I didn't know what section this belonged under, so put it here. If this is better elsewhere please move it.
I recently found out about a magazine called Makezine, (link)
http://www.makezine.com/ , or "Make:" in paper form. I found an interesting article in volume #15 about how to use inexpensive FM Walkie-Talkies as a camera trigger. I couldn't find the whole article in one file online, but here's links to the necessary pages from some kind of magazine preview thing. If you just close the "purchase options" popup that happens you still get to see the full article with schematics and stuff.
(page 1)
http://www.make-digital.com/make/vol15/?pg=153(pages 2 & 3)
http://www.make-digital.com/make/vol15/?pg=154(pages 4 & 5)
http://www.make-digital.com/make/vol15/?pg=156This would be great for kite and balloon aerial photography too, KAP, instead of just running an intervalometer you could choose when to trip the shutter.
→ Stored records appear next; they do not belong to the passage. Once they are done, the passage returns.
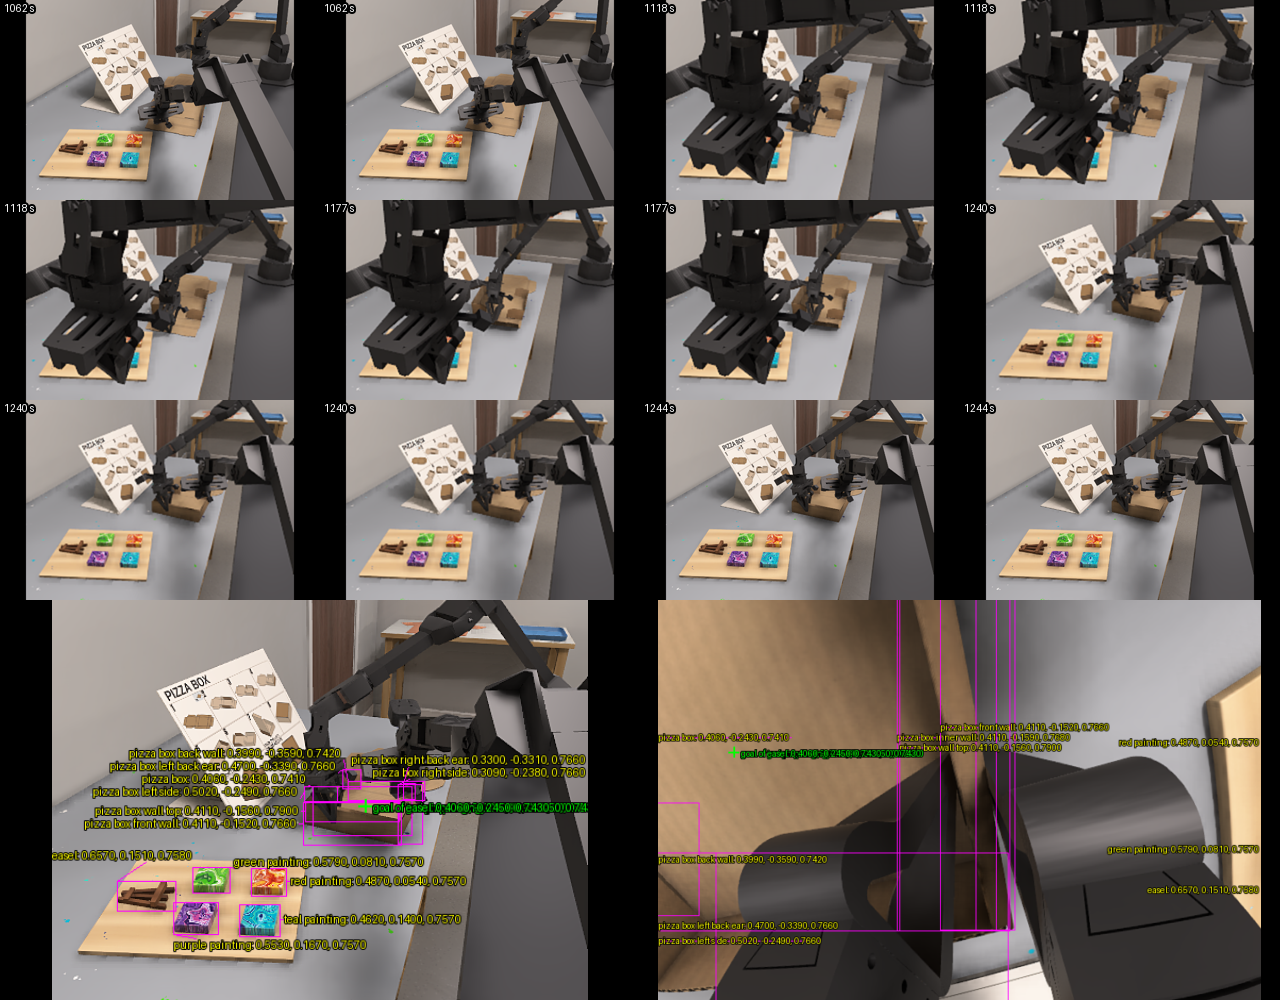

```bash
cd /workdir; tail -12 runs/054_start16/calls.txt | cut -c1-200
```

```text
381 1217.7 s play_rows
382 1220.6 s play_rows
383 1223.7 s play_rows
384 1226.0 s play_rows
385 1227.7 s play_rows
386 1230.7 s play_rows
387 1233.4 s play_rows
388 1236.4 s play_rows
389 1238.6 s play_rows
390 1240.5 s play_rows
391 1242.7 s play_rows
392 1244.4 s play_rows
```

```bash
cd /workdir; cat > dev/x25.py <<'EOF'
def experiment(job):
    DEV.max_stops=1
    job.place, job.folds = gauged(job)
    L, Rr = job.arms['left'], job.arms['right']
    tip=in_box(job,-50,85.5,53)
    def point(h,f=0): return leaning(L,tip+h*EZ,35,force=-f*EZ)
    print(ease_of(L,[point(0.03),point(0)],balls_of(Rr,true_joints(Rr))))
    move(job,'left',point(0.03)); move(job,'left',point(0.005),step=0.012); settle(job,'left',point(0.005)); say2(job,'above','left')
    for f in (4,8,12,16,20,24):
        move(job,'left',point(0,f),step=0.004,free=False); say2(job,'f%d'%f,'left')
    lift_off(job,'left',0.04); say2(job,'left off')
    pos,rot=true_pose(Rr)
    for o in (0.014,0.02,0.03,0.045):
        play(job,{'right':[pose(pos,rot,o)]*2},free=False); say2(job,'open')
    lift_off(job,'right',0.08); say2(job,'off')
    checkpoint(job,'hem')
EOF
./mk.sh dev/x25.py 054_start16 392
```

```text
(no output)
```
I happened to buy a couple of these FM Walkie-Talkies with only two channels, A and B, for about $5 from a surplus place a few years ago. You can get them really cheap if you hunt around. On mine they have the call-button and all. The receiving unit emits a warbling note when it's pressed on the transmitter. Is there an easy way to modify this idea for CHDK cameras? Something much easier than what's in that article? Since they have the squelch adjustment on them, could that be turned up to keep the speaker output totally dead, and then the voltage from the call-signal to the speaker could trip a relay in place of the speaker, or something like that?
On further thought, these Walkie-Talkies also have a headphone jack. Could this be accomplished without even opening up their cases? Just plug in some kind of simple circuit that detects the sound output on the headphone jack and closes a switch circuit. That'd be sweet.